Immunotherapy is helping cancer patients, including those with melanoma, to more successfully fight their diseases. However, a new study released in this month’s Cancer Discovery highlights the fact that a more personalized approach could be even more successful.
Brief background… immunotherapy works by activating the body’s T cells to find and destroy cancer cells. Obviously, this only works if the T cells are freed up (hence the checkpoint inhibitor approach) and can identify cancer cells as foreign.
How do T cells recognize cancer cells as dangerous to the body? On the cancer cells’ outer membranes are neoantigens, which are basically mutated peptides (peptides are compounds made of amino acids, get enough amino acids together and a peptide becomes a protein). But the tricky thing is that these neoantigens are wrapped in a protein structure called HLA.
Science sidebar – HLA is short for Human Leukocyte Antigen. This system encodes the proteins involved in the immune system function. Let’s say you have the flu. A specific type of HLA in your body (MHC type) would bring fragments of the flu virus to the surface of your cells so your T cells find it and destroy it. Your HLA system is polymorphic, meaning you can have a whole bunch of variation and that’s good because this helps your immune system adapt. Unfortunately, mutations can and do occur. Mutations in the HLA complex are thought to be responsible for autoimmune diseases and HLA is the reason why organ transplant recipients need to worry about rejection of the organ. (And weird fact, scientists think HLA may also be involved in your sense of other people’s odors. Apparently your selection of a mate is based on odor cues that you aren’t even aware of. And most of the time, your mate’s HLA system will be pretty dissimilar than your own. From a offspring viability standpoint, that’s really important because you want the best combination of immune system options to keep your genetic heritage going into future generations.)

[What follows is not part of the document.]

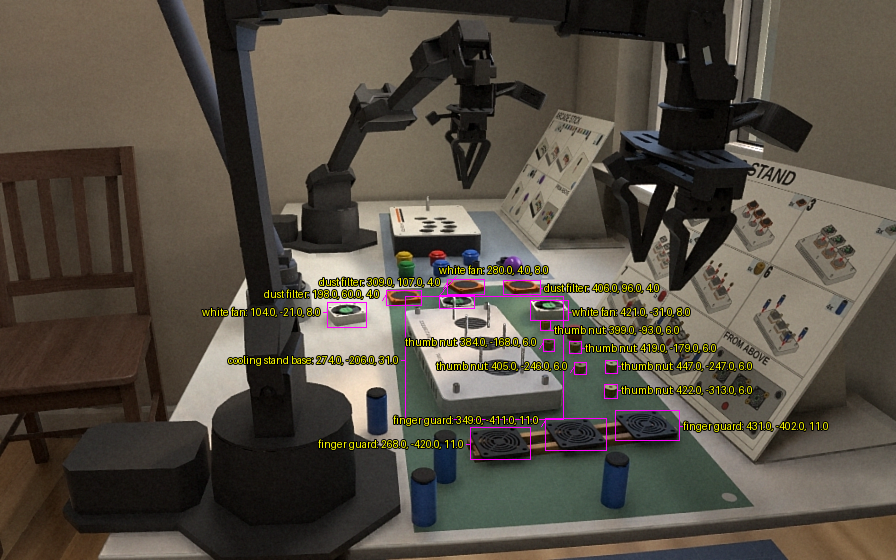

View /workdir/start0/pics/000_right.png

OK, so HLA is super important but there are a freaking ton of variations. So how can you know which HLA proteins are offering up those cancer neoantigens? Well, other scientists are using algorithms to try to find them but those are predicting hundreds if not thousands of possible options. It is really time consuming trying to sort through all of those options to find the ones that will be promising for cancer treatments.

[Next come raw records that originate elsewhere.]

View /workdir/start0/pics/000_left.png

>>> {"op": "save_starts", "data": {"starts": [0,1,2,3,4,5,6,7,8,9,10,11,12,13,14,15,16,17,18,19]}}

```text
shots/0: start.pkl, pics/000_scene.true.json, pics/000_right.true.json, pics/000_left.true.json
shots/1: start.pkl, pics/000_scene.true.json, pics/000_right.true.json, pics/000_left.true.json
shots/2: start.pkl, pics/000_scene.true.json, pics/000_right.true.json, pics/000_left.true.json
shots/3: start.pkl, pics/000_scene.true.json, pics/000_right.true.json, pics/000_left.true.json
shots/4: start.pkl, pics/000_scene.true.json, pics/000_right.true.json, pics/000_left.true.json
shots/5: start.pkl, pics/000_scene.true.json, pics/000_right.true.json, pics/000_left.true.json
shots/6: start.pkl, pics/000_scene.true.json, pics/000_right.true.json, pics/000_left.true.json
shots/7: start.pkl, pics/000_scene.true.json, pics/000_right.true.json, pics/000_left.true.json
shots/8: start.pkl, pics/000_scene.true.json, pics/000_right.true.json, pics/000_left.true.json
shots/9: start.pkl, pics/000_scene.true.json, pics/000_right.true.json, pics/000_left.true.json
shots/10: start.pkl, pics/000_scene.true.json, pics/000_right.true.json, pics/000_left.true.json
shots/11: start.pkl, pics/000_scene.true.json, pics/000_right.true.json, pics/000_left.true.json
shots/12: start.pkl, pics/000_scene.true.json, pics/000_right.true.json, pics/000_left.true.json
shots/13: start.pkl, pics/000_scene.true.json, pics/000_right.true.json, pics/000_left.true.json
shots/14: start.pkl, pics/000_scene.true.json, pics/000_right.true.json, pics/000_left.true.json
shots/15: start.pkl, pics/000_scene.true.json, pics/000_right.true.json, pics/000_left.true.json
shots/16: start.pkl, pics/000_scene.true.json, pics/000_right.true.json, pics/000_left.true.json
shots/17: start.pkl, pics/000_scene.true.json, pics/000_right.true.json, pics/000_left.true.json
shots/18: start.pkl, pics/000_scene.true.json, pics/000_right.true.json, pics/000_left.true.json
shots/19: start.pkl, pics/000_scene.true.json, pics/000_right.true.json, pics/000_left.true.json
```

These researchers decided to work backwards instead. They took those neoantigens from melanoma cells’ HLA complex and looked at how they interacted with T cells. The scientists discovered that melanoma tumors actually present fewer neoantigens than expected (and unexpectedly discovered a few neoantigens involved that didn’t show up in those algorithms). That is great news because that means there are a lot less potential targets for the T cells to learn. And once the T cells identified those cancer targets, those T cells killed 90% of melanoma cells in the lab.

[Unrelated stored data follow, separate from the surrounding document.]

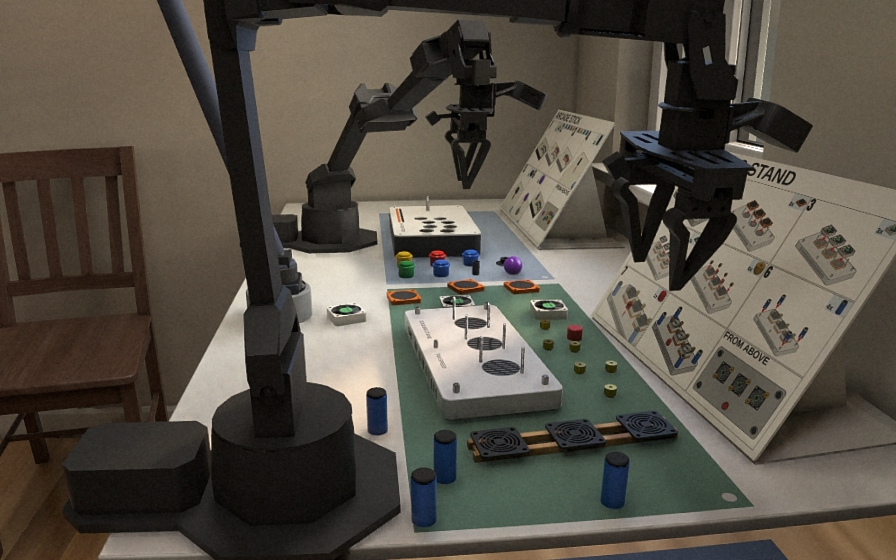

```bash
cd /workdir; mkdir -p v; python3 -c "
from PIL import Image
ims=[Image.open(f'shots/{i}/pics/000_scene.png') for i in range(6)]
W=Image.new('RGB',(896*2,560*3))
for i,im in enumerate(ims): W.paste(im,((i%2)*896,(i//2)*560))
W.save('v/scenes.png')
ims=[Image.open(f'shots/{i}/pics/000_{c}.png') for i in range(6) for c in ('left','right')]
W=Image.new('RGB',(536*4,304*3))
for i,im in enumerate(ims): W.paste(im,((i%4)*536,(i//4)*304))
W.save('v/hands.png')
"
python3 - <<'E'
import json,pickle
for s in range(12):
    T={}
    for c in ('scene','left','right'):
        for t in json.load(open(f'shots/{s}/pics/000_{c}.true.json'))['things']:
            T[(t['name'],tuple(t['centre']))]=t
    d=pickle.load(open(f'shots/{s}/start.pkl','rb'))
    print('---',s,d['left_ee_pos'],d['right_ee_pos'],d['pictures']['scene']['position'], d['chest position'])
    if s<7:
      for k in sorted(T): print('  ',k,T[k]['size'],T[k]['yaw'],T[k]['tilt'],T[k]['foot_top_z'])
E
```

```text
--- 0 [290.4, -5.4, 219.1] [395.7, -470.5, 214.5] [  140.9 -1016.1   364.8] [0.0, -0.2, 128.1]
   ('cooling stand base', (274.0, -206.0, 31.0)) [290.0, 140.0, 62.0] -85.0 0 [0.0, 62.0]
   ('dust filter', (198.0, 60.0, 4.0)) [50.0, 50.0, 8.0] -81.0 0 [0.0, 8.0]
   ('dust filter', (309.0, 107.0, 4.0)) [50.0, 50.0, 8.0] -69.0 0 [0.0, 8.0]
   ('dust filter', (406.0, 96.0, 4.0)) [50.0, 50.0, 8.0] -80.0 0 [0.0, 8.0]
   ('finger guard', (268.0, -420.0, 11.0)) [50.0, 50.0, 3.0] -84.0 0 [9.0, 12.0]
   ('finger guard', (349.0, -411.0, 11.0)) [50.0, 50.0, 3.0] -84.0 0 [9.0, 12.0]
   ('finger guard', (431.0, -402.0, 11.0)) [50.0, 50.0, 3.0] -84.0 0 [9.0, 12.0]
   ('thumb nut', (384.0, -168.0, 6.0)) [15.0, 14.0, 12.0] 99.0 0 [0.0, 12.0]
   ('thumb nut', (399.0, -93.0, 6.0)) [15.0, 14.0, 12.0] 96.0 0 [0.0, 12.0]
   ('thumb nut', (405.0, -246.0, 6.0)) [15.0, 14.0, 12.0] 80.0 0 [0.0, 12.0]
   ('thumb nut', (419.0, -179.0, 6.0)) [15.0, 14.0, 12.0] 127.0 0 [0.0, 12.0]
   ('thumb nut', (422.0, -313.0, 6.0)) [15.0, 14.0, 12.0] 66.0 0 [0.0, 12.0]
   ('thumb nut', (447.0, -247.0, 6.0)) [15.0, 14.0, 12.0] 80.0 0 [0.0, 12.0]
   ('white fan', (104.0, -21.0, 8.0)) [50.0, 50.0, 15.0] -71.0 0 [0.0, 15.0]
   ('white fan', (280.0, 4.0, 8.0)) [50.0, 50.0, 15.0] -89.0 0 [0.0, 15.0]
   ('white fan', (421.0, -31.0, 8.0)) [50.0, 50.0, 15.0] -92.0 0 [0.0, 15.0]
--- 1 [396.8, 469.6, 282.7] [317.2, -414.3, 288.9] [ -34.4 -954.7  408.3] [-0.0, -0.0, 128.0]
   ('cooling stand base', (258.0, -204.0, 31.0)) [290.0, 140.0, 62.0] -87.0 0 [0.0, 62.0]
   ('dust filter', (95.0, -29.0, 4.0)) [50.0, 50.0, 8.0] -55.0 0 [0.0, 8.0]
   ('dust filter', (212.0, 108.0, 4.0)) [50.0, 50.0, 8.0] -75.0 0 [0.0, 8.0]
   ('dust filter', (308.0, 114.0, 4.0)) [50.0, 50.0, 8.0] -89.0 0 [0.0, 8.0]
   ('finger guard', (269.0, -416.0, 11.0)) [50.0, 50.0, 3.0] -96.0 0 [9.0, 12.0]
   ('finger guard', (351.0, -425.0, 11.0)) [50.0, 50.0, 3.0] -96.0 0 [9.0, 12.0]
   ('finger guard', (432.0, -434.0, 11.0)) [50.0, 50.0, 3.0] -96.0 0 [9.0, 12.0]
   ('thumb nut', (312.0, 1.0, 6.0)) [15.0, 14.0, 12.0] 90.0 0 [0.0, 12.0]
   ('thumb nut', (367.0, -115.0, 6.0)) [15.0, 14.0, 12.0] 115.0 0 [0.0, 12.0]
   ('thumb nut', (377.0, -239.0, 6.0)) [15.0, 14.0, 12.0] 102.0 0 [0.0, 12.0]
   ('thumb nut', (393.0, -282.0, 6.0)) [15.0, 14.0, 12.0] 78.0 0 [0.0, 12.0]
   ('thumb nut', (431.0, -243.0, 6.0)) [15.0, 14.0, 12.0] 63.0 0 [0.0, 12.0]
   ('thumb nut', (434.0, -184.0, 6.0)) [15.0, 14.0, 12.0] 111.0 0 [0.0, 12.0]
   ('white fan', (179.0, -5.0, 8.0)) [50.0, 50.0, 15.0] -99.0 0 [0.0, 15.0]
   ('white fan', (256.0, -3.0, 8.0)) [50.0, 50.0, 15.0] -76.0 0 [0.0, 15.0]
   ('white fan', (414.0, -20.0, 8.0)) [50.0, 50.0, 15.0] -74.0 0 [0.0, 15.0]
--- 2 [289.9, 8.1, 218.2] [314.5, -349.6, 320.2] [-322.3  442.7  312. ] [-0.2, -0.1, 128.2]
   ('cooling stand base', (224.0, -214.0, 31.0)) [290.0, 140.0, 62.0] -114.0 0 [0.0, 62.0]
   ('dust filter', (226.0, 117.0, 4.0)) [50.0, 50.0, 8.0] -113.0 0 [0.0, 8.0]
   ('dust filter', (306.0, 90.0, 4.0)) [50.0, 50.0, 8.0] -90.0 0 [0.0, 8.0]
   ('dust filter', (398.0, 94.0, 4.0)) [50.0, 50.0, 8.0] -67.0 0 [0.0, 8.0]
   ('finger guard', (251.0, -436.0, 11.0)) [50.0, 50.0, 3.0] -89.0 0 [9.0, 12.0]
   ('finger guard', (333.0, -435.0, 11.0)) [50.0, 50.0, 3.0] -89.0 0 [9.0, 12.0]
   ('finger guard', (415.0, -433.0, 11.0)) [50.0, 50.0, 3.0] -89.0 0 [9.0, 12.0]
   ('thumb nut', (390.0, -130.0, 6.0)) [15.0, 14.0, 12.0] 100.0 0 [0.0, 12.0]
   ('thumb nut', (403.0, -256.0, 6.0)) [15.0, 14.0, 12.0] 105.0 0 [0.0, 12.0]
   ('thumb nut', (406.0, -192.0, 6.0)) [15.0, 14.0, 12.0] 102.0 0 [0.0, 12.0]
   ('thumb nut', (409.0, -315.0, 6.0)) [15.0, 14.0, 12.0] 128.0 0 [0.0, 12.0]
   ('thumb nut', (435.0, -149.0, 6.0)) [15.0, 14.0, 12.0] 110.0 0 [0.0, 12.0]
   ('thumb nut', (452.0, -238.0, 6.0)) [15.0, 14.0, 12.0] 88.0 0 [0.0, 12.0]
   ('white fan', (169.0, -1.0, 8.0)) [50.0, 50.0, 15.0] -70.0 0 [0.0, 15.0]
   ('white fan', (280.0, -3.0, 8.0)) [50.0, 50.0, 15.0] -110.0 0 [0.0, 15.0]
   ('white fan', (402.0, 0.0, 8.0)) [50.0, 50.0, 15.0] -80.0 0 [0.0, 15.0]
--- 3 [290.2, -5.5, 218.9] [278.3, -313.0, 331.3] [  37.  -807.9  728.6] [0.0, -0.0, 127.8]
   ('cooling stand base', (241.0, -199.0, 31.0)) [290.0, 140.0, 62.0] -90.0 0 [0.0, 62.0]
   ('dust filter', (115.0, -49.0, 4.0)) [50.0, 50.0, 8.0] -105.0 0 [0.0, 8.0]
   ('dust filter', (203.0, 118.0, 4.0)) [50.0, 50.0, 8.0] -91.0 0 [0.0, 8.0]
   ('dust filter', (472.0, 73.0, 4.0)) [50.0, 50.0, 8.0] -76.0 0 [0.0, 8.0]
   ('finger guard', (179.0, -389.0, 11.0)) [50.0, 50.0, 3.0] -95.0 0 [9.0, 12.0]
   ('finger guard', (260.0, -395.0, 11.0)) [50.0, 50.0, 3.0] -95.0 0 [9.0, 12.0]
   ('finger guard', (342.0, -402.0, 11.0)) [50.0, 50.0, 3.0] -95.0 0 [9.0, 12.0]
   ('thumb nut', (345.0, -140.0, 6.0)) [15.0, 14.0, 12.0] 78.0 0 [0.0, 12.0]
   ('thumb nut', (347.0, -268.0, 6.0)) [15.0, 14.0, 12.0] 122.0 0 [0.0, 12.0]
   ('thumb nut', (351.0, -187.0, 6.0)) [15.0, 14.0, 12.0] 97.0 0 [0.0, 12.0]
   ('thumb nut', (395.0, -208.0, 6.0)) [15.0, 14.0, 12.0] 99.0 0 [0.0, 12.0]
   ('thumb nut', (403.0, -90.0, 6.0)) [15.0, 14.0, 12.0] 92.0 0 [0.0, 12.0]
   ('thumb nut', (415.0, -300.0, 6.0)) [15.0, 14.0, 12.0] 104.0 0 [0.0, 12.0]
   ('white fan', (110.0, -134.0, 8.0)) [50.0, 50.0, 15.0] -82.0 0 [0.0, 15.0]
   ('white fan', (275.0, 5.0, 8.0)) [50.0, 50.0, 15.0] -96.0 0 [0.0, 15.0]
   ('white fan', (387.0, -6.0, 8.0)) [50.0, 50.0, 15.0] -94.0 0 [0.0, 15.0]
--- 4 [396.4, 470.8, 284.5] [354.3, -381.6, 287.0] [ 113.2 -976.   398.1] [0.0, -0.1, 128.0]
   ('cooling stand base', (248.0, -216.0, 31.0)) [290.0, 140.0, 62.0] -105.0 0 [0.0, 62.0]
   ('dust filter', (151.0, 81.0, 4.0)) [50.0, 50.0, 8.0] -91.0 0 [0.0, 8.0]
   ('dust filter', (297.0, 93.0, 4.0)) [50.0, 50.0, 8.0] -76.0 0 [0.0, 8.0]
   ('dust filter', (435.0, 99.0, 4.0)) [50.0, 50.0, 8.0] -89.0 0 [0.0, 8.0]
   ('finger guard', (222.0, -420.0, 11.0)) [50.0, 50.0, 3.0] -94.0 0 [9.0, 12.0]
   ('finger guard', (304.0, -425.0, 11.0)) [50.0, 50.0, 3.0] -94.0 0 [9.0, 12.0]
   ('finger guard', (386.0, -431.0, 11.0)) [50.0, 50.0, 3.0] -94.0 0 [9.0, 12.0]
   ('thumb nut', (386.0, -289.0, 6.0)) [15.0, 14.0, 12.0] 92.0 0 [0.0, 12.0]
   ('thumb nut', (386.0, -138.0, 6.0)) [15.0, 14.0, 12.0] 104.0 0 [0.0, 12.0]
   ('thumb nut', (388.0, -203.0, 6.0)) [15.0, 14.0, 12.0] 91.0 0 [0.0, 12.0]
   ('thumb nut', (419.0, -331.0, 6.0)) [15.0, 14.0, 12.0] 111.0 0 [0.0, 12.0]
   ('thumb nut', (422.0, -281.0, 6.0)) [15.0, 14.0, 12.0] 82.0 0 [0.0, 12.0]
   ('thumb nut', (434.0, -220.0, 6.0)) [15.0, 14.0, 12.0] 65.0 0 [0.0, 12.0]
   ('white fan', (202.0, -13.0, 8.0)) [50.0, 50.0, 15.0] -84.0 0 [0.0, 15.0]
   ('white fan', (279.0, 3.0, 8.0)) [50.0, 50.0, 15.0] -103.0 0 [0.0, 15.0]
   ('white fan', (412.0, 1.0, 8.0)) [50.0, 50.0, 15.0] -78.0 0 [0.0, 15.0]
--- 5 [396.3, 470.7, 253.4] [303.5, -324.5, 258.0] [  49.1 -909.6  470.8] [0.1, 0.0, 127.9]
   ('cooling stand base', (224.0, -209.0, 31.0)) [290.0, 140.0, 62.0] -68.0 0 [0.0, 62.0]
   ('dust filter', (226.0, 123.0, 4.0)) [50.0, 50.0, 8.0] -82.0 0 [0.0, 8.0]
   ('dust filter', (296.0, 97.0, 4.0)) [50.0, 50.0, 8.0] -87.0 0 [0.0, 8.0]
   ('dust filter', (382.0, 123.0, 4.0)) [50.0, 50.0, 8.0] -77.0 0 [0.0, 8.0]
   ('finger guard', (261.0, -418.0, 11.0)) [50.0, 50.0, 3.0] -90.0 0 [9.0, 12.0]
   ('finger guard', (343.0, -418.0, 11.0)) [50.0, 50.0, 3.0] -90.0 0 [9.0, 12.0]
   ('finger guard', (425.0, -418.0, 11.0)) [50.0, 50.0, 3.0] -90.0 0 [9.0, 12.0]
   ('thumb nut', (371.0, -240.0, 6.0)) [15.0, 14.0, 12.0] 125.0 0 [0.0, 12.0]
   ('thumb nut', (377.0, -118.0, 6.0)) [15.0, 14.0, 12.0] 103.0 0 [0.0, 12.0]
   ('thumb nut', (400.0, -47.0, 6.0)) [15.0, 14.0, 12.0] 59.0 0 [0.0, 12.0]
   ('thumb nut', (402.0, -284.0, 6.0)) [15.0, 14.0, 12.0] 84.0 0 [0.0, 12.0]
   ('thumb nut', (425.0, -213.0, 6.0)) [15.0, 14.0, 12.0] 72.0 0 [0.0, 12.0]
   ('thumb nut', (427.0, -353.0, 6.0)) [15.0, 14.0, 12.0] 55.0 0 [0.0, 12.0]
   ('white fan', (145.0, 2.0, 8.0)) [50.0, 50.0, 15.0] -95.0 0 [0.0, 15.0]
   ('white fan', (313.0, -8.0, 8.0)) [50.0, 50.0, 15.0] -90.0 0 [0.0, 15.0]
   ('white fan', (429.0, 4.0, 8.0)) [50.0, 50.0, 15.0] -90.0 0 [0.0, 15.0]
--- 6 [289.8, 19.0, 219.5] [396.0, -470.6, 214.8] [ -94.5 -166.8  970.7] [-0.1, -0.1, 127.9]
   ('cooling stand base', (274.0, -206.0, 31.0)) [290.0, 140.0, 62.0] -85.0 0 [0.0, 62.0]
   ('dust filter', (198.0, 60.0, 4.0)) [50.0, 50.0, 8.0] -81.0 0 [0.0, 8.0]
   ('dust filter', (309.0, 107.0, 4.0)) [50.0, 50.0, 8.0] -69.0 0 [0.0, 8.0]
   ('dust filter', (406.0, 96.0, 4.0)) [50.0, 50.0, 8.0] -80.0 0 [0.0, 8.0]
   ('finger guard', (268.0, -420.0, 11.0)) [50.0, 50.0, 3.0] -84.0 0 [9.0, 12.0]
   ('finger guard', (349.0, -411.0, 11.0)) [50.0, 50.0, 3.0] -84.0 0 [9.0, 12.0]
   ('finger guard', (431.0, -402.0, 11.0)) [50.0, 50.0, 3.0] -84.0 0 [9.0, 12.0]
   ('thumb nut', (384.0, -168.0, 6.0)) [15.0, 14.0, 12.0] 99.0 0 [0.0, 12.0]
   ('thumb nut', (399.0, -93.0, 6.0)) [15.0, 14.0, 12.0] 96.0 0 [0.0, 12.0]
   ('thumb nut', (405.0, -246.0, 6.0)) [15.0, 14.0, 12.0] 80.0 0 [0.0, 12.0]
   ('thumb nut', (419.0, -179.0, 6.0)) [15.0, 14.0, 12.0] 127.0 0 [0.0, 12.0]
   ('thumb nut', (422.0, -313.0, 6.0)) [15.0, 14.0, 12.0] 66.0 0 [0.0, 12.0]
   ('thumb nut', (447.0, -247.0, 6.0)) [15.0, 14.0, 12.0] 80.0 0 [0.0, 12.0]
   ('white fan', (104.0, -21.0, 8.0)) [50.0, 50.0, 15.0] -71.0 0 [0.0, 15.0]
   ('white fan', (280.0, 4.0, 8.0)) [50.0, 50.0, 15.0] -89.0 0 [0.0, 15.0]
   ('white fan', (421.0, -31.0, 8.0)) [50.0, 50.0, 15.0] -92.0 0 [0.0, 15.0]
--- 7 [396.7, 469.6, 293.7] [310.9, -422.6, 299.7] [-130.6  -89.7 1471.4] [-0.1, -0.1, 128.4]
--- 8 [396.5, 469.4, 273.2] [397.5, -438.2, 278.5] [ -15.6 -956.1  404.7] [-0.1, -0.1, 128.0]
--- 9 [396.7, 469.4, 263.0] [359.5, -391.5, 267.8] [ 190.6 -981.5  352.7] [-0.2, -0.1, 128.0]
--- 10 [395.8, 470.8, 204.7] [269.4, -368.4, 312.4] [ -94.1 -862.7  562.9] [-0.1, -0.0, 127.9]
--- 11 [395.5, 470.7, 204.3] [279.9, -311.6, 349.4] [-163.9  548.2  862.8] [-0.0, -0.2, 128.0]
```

As the researchers state, while your own neoantigens are numerous, there are only a few that really need to be identified to guide a personalized immunotherapy approach. In their research, they looked at those who had their melanomas metastasize to see if the HLA peptides with the cancer neoantigens were similar. Even though the melanoma had spread to other organs, the profile of the HLA was shared regardless of the location of the secondary cancer. This helps further restrict the scope of the possible candidates for finding those cancer neoantigens. Then by figuring out which T cells respond the strongest with those neoantigens, you could then sequence the genome of those cells and introduce them into the patient – personalized immunotherapy.
Although this is experimental stuff, it opens an avenue of exploration and potential treatment. Immunotherapy isn’t yet this personalized; but this type of scientific research is showing that there is promise for future melanoma (and potentially other types of cancers) sufferers.